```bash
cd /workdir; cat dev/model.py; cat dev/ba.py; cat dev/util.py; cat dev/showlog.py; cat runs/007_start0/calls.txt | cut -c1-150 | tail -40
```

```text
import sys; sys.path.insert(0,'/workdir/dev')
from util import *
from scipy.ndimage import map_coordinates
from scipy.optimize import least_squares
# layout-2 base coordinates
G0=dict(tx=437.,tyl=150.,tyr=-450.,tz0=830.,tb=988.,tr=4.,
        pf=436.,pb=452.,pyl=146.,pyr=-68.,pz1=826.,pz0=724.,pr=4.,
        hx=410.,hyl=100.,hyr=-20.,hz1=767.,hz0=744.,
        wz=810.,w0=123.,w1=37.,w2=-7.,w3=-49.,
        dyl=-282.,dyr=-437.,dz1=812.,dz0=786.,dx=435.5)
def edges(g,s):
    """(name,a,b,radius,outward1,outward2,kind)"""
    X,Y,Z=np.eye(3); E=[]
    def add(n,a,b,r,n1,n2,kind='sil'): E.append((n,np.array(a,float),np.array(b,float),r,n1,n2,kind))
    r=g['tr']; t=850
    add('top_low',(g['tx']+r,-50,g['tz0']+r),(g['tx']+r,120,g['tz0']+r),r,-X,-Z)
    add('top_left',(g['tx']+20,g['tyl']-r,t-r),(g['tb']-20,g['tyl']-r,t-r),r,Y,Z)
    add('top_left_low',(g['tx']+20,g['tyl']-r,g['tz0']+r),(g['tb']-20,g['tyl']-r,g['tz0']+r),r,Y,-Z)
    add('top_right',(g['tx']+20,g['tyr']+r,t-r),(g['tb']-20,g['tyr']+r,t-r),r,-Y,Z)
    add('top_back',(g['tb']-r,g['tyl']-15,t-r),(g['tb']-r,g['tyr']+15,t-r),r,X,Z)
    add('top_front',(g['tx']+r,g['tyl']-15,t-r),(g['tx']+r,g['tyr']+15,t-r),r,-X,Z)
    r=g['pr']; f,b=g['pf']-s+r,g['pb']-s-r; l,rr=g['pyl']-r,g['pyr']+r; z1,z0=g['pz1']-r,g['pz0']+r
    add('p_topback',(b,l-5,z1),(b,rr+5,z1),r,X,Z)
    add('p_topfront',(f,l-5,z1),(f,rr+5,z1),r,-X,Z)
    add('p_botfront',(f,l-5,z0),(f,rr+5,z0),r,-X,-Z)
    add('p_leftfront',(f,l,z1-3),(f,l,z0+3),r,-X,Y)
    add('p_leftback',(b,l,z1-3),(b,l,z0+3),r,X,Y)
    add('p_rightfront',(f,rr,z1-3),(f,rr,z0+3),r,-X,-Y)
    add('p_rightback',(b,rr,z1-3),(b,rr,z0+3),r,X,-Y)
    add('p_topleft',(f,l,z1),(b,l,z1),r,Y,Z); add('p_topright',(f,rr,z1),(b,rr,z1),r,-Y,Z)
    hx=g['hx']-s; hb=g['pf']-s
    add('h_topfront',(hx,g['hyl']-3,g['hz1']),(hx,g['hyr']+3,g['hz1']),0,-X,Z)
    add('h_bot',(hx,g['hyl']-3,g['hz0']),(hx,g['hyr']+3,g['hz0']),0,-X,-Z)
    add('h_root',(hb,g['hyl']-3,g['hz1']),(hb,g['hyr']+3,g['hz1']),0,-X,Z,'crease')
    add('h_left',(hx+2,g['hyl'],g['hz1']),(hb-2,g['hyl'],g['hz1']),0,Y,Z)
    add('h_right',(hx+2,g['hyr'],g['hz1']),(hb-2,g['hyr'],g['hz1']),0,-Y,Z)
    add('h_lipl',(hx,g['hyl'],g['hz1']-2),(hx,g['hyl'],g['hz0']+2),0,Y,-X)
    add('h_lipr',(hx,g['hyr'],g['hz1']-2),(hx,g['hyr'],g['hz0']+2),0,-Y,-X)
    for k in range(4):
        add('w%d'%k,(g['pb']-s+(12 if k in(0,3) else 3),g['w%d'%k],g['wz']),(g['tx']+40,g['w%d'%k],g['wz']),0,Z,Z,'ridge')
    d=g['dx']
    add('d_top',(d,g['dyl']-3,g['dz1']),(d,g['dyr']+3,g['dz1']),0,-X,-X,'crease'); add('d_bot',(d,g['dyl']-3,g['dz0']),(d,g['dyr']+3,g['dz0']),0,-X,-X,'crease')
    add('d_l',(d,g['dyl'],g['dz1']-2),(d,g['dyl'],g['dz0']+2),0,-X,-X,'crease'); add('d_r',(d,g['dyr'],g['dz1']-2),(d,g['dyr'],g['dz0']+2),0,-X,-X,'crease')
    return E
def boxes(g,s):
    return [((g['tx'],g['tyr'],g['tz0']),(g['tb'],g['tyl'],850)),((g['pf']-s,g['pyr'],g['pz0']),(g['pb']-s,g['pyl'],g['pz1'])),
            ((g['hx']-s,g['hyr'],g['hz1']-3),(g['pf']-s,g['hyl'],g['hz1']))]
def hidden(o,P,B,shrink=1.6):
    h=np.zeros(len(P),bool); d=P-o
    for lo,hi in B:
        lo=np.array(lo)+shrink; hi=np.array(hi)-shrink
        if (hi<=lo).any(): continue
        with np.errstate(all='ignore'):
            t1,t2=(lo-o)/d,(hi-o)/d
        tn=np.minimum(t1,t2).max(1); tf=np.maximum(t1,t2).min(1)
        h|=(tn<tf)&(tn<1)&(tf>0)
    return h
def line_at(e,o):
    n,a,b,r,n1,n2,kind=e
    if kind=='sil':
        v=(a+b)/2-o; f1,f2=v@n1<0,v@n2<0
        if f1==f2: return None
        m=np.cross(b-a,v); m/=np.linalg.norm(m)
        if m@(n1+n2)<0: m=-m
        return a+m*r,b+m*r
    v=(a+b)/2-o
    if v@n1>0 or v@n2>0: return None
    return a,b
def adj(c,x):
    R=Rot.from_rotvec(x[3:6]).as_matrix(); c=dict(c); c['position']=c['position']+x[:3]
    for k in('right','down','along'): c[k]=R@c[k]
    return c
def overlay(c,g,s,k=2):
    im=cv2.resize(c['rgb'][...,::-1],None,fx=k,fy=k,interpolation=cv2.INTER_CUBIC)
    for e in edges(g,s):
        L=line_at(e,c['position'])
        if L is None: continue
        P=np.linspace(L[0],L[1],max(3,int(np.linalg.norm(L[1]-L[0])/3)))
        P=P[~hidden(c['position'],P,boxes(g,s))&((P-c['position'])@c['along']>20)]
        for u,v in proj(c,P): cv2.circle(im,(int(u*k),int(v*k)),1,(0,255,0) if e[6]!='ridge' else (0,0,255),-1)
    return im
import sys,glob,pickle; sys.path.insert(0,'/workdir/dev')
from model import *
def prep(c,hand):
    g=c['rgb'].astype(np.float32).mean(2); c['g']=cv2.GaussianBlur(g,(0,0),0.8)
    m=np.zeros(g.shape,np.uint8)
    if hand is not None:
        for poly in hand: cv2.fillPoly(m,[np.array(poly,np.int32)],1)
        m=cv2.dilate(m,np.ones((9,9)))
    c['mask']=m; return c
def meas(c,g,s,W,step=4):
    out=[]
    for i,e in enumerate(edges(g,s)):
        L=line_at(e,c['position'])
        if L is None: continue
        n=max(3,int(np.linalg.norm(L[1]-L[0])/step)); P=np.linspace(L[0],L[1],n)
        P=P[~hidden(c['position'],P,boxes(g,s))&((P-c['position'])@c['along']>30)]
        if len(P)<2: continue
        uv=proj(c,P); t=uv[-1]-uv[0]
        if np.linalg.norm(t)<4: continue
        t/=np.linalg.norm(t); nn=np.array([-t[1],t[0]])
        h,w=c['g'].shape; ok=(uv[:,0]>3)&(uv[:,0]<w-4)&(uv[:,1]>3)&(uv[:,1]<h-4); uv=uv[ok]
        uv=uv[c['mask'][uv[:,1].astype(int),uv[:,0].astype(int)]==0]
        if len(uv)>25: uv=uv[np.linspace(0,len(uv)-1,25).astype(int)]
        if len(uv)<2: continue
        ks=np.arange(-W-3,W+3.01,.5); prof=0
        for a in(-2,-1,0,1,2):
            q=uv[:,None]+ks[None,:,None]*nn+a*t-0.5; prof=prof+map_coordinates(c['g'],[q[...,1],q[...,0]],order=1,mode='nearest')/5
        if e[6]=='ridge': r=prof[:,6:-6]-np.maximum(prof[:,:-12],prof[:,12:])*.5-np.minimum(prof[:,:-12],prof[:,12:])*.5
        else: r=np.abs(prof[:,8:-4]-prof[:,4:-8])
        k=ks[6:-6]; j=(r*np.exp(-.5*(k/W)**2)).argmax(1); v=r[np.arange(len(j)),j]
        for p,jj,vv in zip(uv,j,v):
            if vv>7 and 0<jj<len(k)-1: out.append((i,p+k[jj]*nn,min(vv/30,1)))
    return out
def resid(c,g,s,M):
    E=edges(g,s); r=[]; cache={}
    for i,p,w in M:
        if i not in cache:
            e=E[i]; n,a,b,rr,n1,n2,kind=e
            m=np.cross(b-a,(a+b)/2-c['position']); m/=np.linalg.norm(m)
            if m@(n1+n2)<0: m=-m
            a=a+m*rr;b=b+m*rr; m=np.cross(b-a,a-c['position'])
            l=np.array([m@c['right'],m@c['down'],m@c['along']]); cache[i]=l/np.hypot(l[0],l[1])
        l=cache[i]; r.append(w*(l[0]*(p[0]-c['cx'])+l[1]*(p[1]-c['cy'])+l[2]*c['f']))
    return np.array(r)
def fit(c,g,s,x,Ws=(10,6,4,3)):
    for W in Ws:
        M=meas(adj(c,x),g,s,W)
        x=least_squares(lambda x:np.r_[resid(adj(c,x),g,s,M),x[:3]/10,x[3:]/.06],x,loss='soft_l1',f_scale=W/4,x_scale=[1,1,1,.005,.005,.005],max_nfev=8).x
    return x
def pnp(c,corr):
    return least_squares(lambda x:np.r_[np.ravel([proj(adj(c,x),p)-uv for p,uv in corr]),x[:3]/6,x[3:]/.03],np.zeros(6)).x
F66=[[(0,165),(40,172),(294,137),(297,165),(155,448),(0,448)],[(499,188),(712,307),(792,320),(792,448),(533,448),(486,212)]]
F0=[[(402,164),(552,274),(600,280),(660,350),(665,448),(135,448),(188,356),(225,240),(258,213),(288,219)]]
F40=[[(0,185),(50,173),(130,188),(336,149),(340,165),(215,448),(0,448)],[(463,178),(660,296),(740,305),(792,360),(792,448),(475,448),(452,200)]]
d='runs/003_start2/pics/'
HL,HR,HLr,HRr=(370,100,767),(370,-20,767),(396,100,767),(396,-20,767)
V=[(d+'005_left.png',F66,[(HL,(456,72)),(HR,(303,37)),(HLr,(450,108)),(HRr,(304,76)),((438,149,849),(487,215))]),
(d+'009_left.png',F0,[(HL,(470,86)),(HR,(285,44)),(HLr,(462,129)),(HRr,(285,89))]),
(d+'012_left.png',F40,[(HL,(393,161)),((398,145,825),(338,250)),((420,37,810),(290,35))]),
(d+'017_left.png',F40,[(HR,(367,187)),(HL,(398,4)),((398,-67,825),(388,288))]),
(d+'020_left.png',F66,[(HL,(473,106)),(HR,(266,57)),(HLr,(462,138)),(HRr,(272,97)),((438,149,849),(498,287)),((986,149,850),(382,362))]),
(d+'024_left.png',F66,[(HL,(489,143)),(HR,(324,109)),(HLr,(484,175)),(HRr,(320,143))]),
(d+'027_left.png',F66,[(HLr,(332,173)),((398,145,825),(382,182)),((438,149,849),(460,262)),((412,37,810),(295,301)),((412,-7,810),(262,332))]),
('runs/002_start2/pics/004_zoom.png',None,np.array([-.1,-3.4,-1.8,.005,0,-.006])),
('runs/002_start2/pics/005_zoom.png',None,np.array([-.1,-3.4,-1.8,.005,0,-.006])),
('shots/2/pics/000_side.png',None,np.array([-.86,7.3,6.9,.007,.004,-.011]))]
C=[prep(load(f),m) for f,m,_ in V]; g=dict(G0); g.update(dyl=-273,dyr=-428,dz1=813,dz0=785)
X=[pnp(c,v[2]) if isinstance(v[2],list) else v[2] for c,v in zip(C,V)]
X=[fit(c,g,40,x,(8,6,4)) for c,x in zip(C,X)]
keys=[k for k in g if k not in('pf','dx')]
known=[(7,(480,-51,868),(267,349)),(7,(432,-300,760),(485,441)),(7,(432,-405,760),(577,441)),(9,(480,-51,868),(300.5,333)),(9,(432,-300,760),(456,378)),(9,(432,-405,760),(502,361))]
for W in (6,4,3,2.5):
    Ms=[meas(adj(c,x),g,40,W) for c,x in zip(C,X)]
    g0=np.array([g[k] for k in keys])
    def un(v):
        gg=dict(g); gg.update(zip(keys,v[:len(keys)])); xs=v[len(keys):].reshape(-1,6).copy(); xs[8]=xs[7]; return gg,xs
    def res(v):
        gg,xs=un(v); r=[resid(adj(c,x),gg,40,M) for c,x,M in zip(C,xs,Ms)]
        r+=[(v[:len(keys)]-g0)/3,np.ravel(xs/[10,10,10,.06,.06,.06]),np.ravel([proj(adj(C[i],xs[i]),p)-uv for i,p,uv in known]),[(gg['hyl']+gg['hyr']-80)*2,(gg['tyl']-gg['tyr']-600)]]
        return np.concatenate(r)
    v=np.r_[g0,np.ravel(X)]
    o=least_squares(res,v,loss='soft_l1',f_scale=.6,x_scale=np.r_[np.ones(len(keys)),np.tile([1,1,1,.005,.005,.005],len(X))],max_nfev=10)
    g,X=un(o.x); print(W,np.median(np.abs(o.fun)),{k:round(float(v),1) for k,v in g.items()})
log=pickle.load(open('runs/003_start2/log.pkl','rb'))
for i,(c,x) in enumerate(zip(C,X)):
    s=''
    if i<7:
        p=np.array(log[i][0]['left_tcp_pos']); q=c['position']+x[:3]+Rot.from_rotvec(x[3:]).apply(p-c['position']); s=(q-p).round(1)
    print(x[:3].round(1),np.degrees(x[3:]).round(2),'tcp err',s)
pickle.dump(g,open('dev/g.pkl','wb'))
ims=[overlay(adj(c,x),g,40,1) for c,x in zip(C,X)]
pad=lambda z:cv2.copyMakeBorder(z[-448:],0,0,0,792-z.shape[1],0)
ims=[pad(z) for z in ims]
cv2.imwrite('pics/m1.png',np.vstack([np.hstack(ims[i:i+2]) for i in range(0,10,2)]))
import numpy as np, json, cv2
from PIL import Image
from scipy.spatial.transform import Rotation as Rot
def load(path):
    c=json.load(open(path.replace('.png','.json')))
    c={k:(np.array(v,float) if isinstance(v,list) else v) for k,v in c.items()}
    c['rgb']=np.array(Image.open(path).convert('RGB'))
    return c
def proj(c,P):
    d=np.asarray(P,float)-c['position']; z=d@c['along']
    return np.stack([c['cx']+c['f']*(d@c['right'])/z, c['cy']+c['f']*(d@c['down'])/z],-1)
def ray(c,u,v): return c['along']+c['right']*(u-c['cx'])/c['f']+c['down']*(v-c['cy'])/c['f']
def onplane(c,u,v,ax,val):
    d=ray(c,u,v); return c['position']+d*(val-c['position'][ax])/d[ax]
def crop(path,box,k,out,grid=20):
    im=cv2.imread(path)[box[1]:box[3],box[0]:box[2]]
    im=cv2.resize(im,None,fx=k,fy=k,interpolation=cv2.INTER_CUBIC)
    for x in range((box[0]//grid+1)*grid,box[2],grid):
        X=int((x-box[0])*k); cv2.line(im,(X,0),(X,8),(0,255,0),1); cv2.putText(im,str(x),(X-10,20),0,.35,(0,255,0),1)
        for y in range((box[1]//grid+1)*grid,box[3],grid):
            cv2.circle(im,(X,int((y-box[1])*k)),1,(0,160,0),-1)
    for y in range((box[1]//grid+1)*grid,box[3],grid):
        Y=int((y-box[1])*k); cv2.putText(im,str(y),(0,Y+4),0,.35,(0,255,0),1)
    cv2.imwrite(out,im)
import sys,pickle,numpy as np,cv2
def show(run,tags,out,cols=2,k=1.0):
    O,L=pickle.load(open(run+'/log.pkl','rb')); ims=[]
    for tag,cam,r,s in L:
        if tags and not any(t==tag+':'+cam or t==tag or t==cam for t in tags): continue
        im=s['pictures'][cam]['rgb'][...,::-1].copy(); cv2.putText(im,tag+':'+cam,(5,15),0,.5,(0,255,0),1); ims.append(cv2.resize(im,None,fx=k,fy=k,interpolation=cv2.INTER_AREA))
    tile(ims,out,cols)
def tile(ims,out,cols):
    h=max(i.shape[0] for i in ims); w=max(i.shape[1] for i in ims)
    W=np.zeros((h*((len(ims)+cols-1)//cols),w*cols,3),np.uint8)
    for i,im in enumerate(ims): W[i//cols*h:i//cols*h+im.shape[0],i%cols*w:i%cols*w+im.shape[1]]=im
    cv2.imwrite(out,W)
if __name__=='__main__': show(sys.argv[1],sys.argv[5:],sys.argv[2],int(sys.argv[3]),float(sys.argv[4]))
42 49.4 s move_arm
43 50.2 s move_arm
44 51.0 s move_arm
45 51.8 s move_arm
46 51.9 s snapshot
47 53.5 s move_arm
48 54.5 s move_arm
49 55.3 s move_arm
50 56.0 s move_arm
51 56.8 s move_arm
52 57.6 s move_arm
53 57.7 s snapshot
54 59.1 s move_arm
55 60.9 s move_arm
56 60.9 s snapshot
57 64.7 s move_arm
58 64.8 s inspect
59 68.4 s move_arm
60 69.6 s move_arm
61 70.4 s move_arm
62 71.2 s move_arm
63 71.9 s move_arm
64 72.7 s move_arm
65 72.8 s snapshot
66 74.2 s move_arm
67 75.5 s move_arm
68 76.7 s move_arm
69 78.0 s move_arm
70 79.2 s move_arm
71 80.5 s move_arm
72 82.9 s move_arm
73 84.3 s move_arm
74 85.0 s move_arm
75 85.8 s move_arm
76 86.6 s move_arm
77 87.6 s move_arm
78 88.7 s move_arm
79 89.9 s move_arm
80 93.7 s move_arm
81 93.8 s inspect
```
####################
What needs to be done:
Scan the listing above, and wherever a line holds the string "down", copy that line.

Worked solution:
    for k in('right','down','along'): c[k]=R@c[k]
            l=np.array([m@c['right'],m@c['down'],m@c['along']]); cache[i]=l/np.hypot(l[0],l[1])
    return np.stack([c['cx']+c['f']*(d@c['right'])/z, c['cy']+c['f']*(d@c['down'])/z],-1)
def ray(c,u,v): return c['along']+c['right']*(u-c['cx'])/c['f']+c['down']*(v-c['cy'])/c['f']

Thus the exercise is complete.